We finally comment on
the relation of $Z \to \mu e$ with $Z \to \tau e$ 
and $Z \to \tau \mu$
decays, and suggest a simple scaling law for these
three processes.
\end{abstract}

\setcounter{footnote}{0}
\section{Introduction}
There are convincing evidences that 
neutrinos are massive and oscillate
in
flavor. This has as natural consequence 
an increased interest in lepton
flavor violating processes, which is testified by a number of
theoretical
studies--see for instance \cite{bdv1}. Several experiments that may
considerably improve on lepton flavor violating processes are under
consideration. Quite remarkably, the ``GigaZ option'' in the TESLA
Linear
Collider project will work at the $Z$ resonance, reaching a $Z$
production
rate of $10^{9}$/year \cite{tesla}. In this way, 
TESLA could improve
by 2
or 3 orders of magnitude the LEP bounds:
\begin{eqnarray}
Br(Z\to \mu e) &<&1.7\times 10^{-6}\ \cite{opal}  \label{zmueexp} \\
Br(Z\to \tau \mu) &<&1.2\times 10^{-5}\ \cite{opal,delphi}
\label{zmutauexp}
\\
Br(Z\to \tau e) &<&9.8\times 10^{-6}\ \cite{opal,L3}  \label{ztaueexp}
\end{eqnarray}
(with $\mu e=\mu^+ e^- +\mu^- e^+,$ \textit{etc.}) or perhaps could
observe
some of these processes.

However, the question arises, whether it is possible to reconcile big
lepton-flavor violating $Z$ 
decay rates with the stringent experimental
bounds on low energy processes, such as:
\begin{eqnarray}
Br(\mu \to e\gamma ) &<&1.2\times 10^{-11}\ \cite{mega}
\label{muegamma} \\
Br(\mu \to 3e) &<&1.0\times 10^{-12}\ \cite{SINDRUM}  \label{mu3e} \\
R(\mu \to e\mbox{ in } {}^{48}_{22}{\mathrm{Ti}}) &<&6.1\times 10^{-13}\
\cite{sindrum2}  \label{conversion}
\end{eqnarray}
We denote with $R(\mu \to e$ in N)$\; = \Gamma (\mathrm{N+\mu_s \to N}
+e)/\Gamma (\mu_s $ capture in N$),$ where N is a nuclear species
($\mu_s$
=stopped muon). In near future, these results will be improved. Indeed,
at
PSI, a new experiment plans to push $\mu \to e\gamma $ down to
$10^{-14}$
\cite{Barkov}; at Brookhaven, the MECO Collaboration aims at a
sensitivity
better than $10^{-16}$ \cite{MECO} for $R(\mu \to e$ in Al).

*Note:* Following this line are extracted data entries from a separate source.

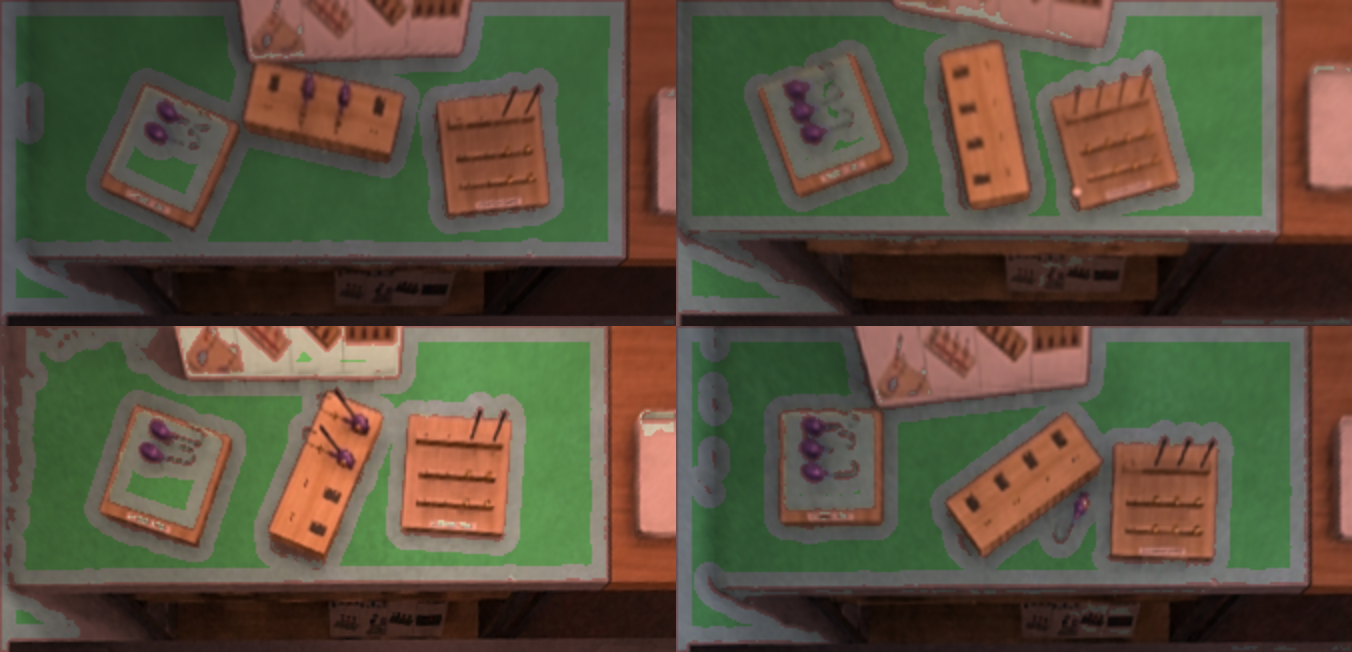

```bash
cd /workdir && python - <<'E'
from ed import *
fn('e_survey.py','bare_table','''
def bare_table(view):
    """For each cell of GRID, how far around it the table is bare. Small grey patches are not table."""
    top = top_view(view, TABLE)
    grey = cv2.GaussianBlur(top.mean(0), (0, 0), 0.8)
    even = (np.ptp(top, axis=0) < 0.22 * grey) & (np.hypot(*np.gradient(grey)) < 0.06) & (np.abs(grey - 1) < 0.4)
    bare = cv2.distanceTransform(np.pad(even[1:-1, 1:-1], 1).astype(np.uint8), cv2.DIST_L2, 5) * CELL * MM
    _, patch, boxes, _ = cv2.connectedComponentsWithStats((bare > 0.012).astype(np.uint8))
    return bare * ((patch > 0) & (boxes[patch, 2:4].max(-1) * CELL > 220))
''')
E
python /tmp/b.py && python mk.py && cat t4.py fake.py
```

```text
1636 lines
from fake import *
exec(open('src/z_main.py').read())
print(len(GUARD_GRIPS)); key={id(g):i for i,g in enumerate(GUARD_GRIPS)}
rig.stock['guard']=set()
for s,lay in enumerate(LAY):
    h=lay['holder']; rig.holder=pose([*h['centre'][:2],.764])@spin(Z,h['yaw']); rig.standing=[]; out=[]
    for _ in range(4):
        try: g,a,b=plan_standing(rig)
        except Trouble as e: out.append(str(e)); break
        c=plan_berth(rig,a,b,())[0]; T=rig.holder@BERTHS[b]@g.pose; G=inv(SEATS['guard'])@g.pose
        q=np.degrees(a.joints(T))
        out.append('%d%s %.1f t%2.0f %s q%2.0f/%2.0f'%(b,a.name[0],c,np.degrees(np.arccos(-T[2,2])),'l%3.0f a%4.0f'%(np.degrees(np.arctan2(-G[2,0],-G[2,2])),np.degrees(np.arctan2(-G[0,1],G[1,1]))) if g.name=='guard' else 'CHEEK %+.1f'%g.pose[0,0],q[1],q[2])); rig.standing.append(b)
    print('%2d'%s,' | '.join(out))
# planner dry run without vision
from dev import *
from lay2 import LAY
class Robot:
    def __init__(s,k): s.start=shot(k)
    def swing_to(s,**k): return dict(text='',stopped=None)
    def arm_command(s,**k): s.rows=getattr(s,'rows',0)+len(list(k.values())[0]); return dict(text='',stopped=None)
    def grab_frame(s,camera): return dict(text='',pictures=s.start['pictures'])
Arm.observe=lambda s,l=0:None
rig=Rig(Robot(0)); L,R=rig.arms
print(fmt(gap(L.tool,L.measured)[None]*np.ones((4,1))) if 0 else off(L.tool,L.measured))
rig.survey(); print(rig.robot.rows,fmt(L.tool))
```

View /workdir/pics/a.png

In the present work, we obtain the 
conditions under which the constraint
on $Z\to \mu e $ 
(coming from present $\mu \to 3e$ and 
$\mu \to e$ conversion
bounds) 
are weakened. We highlight a 
special case, that could fall
within
the TESLA reach. Rather straightforwardly, we first discuss our
parametrisation of the $Z\mu e $ vertex, then describe the generic
assumptions we use, and finally study the limits on these form factors
(and
thence the indirect bounds on $Z\to \mu e $) coming from the process
$\mu
\to 3e$ and $\mu \to e$ conversion in $_{22}^{48}$Ti. We finally
discuss, in
certain specific models, the relation of $Z\to \mu e$ with the other
lepton-flavor-violating channels $Z\to \tau e$ and $Z\to \tau\mu.$


\section{$Z$ Lepton-Flavor-Violating Form-Factors}
The $Z\to \mu ^{+}e^{-}$ vertex can be parametrized in terms of 6 form
factors:
\begin{equation}
V^{\alpha }=\frac{g}{2c_{w}}\ \overline{u}_{e}(q-p)\left\{ \left( 
\gamma^{\alpha }A_{1}^{L}+\ i\sigma ^{\alpha \beta }\frac{q_{\beta
}}{M}A_{2}^{L}+
\frac{q^{\alpha }}{M}A_{3}^{L}\right) P_{L}+ (L\leftrightarrow
R)\right\}
u_{\mu }(-p)  \label{zmue}
\end{equation}
where $q$ is the $Z$ four-momentum, $g$ is the $SU(2)_{L}$ gauge
coupling
and $c_{w}=\cos \theta _{w}$ 
($\theta _{w}$=weak mixing angle). The mass
scale $M$ is introduced to make the form factors $A_{2,3}^{L,R}$
dimensionless. All form factors, in general, depend on $q^{2};$ for
on-shell
$Z$, the $A_{3}^{L,R}$ form factors do not contribute. Since $\Gamma
_{Z}^{tot} \simeq {8\times G_{F}m_{Z}^{3}}/(6\sqrt{2}\pi )$, one gets
for
the branching ratio:
\begin{equation}
Br(Z\to \mu e)\simeq \frac{1}{8}\left( \left| A_{1}^{L}\right| ^{2}
+\frac{1}{2}\left| 
\frac{m_{Z}A_{2}^{L}}{M}\right| ^{2}+ (L\leftrightarrow
R)\right)
\label{BrZmue}
\end{equation}

To proceed, we have to make certain assumptions. The first one is on the
$q^{2}$ dependence of the form factors. Indeed, processes like $\mu \to
3e$
and $\mu \to e$ conversion in $_{22}^{48}$Ti probe the form factors at
$q^{2} \sim m_{\mu }^{2}$ $(i=1,2,3).$ So our main assumption is simply
that
\begin{equation}
A_{i}^{L,R}(m_{Z}^{2})\sim A_{i}^{L,R}(m_{\mu }^{2})\simeq A_{i}^{L,R}
\label{mass}
\end{equation}
This is expected to happen if the scale of new physics $M$ responsible
for
the family lepton numbers violation is bigger than $m_{Z}$. For this
reason,
we systematically omit the $q^{2}$ dependence of the form factors. The
second assumption is about cancellations. We will suppose that the
experimental constraints are obeyed individually by the $Z$ exchange
contributions, which amounts to assume no major cancellation with other
contributions (indeed, $\mu \to 3e$ or $\mu \to e$ conversion may get
contributions, different from $Z$ bosons exchange).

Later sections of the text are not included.